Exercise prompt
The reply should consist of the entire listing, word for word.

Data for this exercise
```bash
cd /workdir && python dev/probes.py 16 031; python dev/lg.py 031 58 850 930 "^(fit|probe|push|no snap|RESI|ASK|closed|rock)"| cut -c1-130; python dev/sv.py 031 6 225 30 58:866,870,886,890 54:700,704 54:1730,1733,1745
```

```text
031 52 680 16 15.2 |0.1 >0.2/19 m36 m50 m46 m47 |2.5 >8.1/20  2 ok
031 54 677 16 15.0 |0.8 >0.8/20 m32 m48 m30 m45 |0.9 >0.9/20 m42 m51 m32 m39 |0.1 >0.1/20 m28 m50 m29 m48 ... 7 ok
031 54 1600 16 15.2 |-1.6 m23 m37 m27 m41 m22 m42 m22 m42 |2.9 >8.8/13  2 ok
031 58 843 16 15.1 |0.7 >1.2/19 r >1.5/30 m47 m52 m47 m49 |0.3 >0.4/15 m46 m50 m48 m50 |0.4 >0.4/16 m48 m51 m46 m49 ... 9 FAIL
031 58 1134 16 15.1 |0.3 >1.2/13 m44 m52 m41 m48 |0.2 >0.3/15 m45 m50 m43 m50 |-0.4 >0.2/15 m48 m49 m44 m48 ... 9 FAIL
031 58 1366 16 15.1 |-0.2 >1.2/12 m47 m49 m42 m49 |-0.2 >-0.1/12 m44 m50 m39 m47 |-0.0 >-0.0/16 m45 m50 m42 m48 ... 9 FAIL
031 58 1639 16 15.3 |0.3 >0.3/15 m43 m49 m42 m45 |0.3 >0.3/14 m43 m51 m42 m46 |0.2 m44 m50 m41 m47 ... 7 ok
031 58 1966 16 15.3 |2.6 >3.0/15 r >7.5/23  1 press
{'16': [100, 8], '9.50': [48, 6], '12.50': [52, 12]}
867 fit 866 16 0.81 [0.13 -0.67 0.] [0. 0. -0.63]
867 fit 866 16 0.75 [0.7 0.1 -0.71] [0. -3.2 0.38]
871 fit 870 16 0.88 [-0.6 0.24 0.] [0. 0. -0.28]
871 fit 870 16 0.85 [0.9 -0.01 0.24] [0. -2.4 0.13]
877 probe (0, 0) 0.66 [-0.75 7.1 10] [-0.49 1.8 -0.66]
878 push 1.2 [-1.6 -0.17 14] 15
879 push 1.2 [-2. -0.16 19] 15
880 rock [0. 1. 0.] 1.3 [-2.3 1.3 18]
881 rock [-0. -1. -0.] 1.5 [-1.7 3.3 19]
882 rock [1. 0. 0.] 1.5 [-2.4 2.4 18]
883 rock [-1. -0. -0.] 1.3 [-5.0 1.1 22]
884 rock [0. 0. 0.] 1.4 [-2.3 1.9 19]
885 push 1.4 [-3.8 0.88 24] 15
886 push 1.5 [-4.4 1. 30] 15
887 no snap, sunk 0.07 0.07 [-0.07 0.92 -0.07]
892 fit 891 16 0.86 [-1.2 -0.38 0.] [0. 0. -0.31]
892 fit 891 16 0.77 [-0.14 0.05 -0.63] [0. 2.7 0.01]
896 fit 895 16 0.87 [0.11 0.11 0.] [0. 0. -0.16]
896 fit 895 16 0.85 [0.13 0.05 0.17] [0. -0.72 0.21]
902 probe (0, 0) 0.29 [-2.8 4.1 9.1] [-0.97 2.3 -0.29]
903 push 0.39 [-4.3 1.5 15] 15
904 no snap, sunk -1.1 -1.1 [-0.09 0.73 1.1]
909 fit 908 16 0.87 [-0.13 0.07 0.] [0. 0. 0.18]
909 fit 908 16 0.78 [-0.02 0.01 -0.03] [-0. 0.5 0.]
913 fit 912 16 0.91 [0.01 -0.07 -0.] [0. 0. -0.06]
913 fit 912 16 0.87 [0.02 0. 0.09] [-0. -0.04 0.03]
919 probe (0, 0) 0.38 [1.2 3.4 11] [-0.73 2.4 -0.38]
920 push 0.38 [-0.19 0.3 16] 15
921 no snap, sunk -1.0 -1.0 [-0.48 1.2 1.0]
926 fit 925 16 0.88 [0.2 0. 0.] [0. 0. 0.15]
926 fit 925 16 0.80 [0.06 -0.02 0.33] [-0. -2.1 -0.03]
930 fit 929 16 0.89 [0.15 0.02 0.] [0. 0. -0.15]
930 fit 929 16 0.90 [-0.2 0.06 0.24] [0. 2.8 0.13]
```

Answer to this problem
```bash
cd /workdir && python dev/probes.py 16 031; python dev/lg.py 031 58 850 930 "^(fit|probe|push|no snap|RESI|ASK|closed|rock)"| cut -c1-130; python dev/sv.py 031 6 225 30 58:866,870,886,890 54:700,704 54:1730,1733,1745
```

```text
031 52 680 16 15.2 |0.1 >0.2/19 m36 m50 m46 m47 |2.5 >8.1/20  2 ok
031 54 677 16 15.0 |0.8 >0.8/20 m32 m48 m30 m45 |0.9 >0.9/20 m42 m51 m32 m39 |0.1 >0.1/20 m28 m50 m29 m48 ... 7 ok
031 54 1600 16 15.2 |-1.6 m23 m37 m27 m41 m22 m42 m22 m42 |2.9 >8.8/13  2 ok
031 58 843 16 15.1 |0.7 >1.2/19 r >1.5/30 m47 m52 m47 m49 |0.3 >0.4/15 m46 m50 m48 m50 |0.4 >0.4/16 m48 m51 m46 m49 ... 9 FAIL
031 58 1134 16 15.1 |0.3 >1.2/13 m44 m52 m41 m48 |0.2 >0.3/15 m45 m50 m43 m50 |-0.4 >0.2/15 m48 m49 m44 m48 ... 9 FAIL
031 58 1366 16 15.1 |-0.2 >1.2/12 m47 m49 m42 m49 |-0.2 >-0.1/12 m44 m50 m39 m47 |-0.0 >-0.0/16 m45 m50 m42 m48 ... 9 FAIL
031 58 1639 16 15.3 |0.3 >0.3/15 m43 m49 m42 m45 |0.3 >0.3/14 m43 m51 m42 m46 |0.2 m44 m50 m41 m47 ... 7 ok
031 58 1966 16 15.3 |2.6 >3.0/15 r >7.5/23  1 press
{'16': [100, 8], '9.50': [48, 6], '12.50': [52, 12]}
867 fit 866 16 0.81 [0.13 -0.67 0.] [0. 0. -0.63]
867 fit 866 16 0.75 [0.7 0.1 -0.71] [0. -3.2 0.38]
871 fit 870 16 0.88 [-0.6 0.24 0.] [0. 0. -0.28]
871 fit 870 16 0.85 [0.9 -0.01 0.24] [0. -2.4 0.13]
877 probe (0, 0) 0.66 [-0.75 7.1 10] [-0.49 1.8 -0.66]
878 push 1.2 [-1.6 -0.17 14] 15
879 push 1.2 [-2. -0.16 19] 15
880 rock [0. 1. 0.] 1.3 [-2.3 1.3 18]
881 rock [-0. -1. -0.] 1.5 [-1.7 3.3 19]
882 rock [1. 0. 0.] 1.5 [-2.4 2.4 18]
883 rock [-1. -0. -0.] 1.3 [-5.0 1.1 22]
884 rock [0. 0. 0.] 1.4 [-2.3 1.9 19]
885 push 1.4 [-3.8 0.88 24] 15
886 push 1.5 [-4.4 1. 30] 15
887 no snap, sunk 0.07 0.07 [-0.07 0.92 -0.07]
892 fit 891 16 0.86 [-1.2 -0.38 0.] [0. 0. -0.31]
892 fit 891 16 0.77 [-0.14 0.05 -0.63] [0. 2.7 0.01]
896 fit 895 16 0.87 [0.11 0.11 0.] [0. 0. -0.16]
896 fit 895 16 0.85 [0.13 0.05 0.17] [0. -0.72 0.21]
902 probe (0, 0) 0.29 [-2.8 4.1 9.1] [-0.97 2.3 -0.29]
903 push 0.39 [-4.3 1.5 15] 15
904 no snap, sunk -1.1 -1.1 [-0.09 0.73 1.1]
909 fit 908 16 0.87 [-0.13 0.07 0.] [0. 0. 0.18]
909 fit 908 16 0.78 [-0.02 0.01 -0.03] [-0. 0.5 0.]
913 fit 912 16 0.91 [0.01 -0.07 -0.] [0. 0. -0.06]
913 fit 912 16 0.87 [0.02 0. 0.09] [-0. -0.04 0.03]
919 probe (0, 0) 0.38 [1.2 3.4 11] [-0.73 2.4 -0.38]
920 push 0.38 [-0.19 0.3 16] 15
921 no snap, sunk -1.0 -1.0 [-0.48 1.2 1.0]
926 fit 925 16 0.88 [0.2 0. 0.] [0. 0. 0.15]
926 fit 925 16 0.80 [0.06 -0.02 0.33] [-0. -2.1 -0.03]
930 fit 929 16 0.89 [0.15 0.02 0.] [0. 0. -0.15]
930 fit 929 16 0.90 [-0.2 0.06 0.24] [0. 2.8 0.13]
```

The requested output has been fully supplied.